Moderne Winterreifen haben das gleiche Format wie ihre Sommerkollegen, also z.B. 235/55 R 17 103 V XL M+S. Geringere Flächenpressung, ausgeklügeltere Bodendruckverteilung und rund 2.000 mehrdimensionale Lamellen, gepaart mit Silica (= Kieselsäurederivat, ein gräuliches Pulver aus Quarzsand gewonnen, das die Haftungseigenschaften enorm nach oben schraubt; erstmalig von Michelin eingesetzt) der neuesten Generation erlauben Haftungswerte, die vor Jahren oder gar Jahrzehnten niemand für möglich gehalten hätte. "Damals" musste man sich tatsächlich mit schmalen Reifen den Schneehang hoch retten, da die Pneus im Tiefschnee tiefer einsanken und die Schnee-Schnee-Reibung besser zum Tragen kam. Dafür musste man aber den Nachteil unterbereiften Fahrens in allen anderen Belangen in Kauf nehmen: schlechtere Lenkpräzision, längere Bremswege, weniger Reserven in Kurven usw.

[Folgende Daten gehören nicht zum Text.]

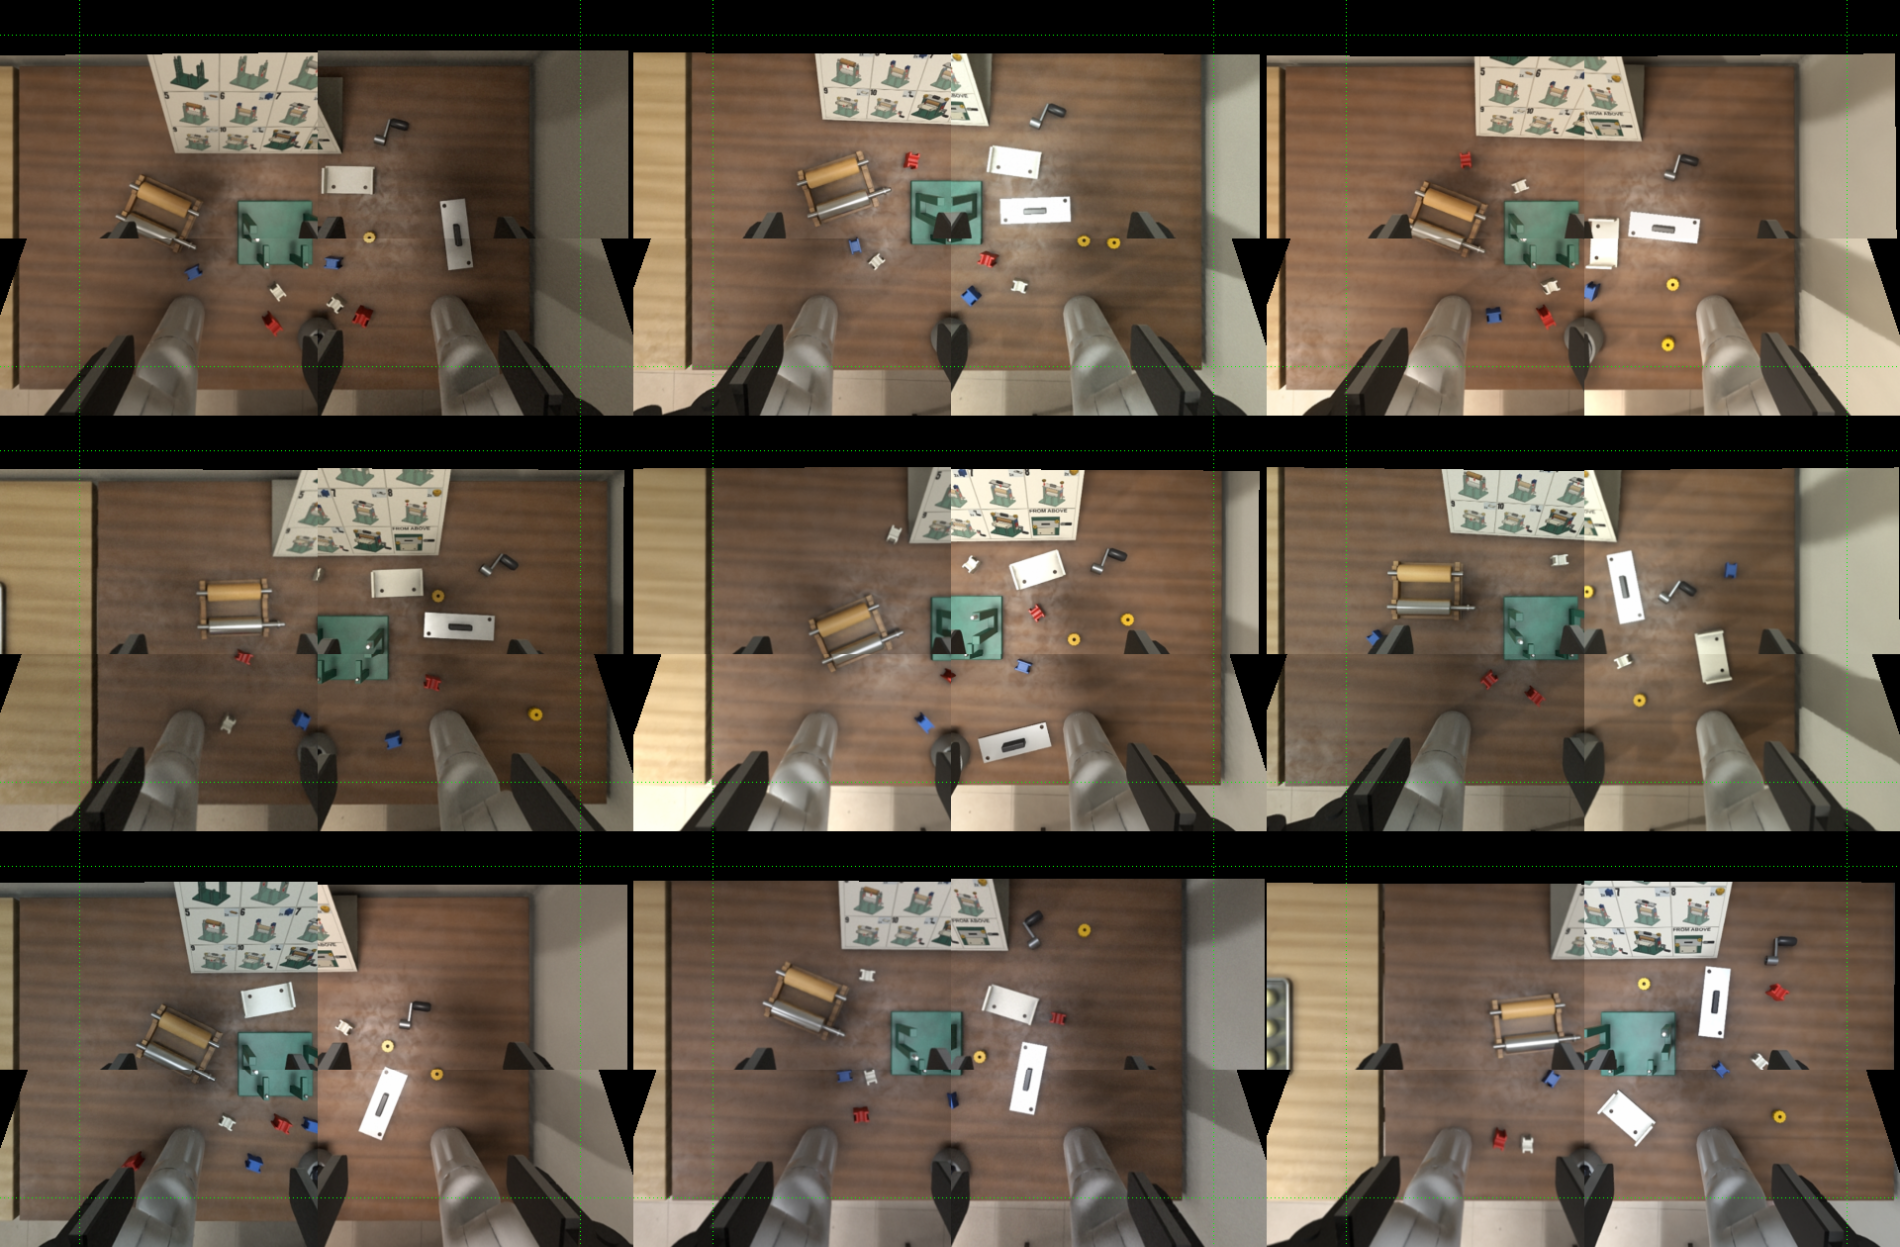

Ehrlicherweise muss man schmäleren Reifen aber bis heute ein besseres Aquaplaning-Verhalten attestieren. Das gilt heute noch.
Und es gibt noch ein – sogar gewichtiges – Argument PRO Schmal-Winterreifen: die Montagetauglichkeit von Schneeketten.
Wie gesagt: alles immer ein Kompromiss*.
Gruß
Dirk
*
Würde es nie regnen, wäre der Slick im Sommer der mit großem Abstand beste Reifen, zudem leiser und viel weniger Rollwiderstand, sprich: deutlich weniger Kraftstoffverbrauch.
Würde es im Winter bei Minustemperaturen nie schneien, bräuchten wir keine das Profil aufweichenden Lamellen; Folge: besseres Handling, weniger Rollwiderstrand, kürzere Bremswege.
Müssen Reifen nur ein paar hundert Kilometer halten – wie bei einem Formel-1-Rennen – kommen Gummimischungen zum Einsatz, die so viel Grip erzeugen, dass der berühmte Haftungskoeffizient *mü* größer als 1 ist! Folge: brachiales Bremsvermögen. Nachteil: ruckzuck verschlissen.